The serenity prayer helped me a lot when I was dealing with an active alcoholic. Also, there are some really useful books out there. Try the 12 steps for codependents.
Good luck. I'll keep you in my prayers.
If I can ask what is the back on track program??? My husband attempted to stop meth on his own and that last about a month at the most. I wish the best and it would be great if cold turkey worked but I have my doubts just because of my situation. I finally told my husband rehab or leave. I made an appt. at a rehab place and he could either chose to go or leave his family. He chose to go and has been clean for over a 100 days.
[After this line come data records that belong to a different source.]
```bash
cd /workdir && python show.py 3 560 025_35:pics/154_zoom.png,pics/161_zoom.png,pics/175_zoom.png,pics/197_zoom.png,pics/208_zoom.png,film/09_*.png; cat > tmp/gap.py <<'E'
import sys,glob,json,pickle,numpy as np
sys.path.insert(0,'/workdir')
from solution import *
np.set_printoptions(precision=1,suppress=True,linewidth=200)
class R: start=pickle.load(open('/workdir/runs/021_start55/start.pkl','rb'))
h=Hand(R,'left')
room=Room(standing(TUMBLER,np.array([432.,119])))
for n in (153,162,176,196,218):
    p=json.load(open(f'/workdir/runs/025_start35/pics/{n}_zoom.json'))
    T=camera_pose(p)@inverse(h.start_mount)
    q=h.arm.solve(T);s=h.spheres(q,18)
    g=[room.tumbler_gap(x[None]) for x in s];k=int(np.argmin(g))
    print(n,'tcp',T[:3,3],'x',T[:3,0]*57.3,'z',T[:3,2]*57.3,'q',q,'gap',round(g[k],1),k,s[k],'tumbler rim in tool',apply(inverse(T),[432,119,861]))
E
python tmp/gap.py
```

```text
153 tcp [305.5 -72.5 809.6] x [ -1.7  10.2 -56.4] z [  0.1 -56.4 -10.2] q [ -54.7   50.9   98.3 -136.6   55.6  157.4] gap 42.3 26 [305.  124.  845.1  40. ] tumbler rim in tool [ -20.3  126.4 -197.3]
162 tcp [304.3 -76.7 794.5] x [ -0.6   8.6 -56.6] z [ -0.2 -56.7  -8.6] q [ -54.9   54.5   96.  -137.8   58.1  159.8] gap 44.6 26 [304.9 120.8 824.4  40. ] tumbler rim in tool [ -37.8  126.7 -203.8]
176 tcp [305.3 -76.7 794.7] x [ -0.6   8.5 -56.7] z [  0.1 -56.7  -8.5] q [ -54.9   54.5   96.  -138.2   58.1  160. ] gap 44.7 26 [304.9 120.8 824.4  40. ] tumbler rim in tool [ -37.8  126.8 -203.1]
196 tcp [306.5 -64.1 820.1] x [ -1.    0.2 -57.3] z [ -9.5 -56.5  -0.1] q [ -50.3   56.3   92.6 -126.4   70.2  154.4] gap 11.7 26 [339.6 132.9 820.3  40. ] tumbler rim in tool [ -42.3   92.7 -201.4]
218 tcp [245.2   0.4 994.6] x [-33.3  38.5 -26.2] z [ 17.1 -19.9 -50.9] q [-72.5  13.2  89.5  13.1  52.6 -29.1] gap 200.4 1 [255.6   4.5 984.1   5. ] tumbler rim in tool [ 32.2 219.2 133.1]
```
I also have had to adjust and also let go or try to let go of expecting him to do things my way in his recovery and also understand everyone does recovery different....I still struggle and am having a hard time. I feel for you- I would be mad to if that is what my husband did. My husband just went back to work and just started getting back on track with our family. It is a hard adjustment for the addict and I think the adjust on the family is sometimes forgotten with the focus being on the addict. It sounds like he replaced on addiction for another... Alcohol to palystation???? That isn't healthy either and rehab would help with that. Hang in there and the best of luck to you.
We cannot "run" their recovery and please, I say that with total compassion. So often we can see that maybe our addicted loved ones DO need more, but all we can do is make that gentle suggestion and then get to our next better place.
Remember ONE day at a time, keep taking good care of YOU and when you know what you need to do, you will know, and not one moment sooner.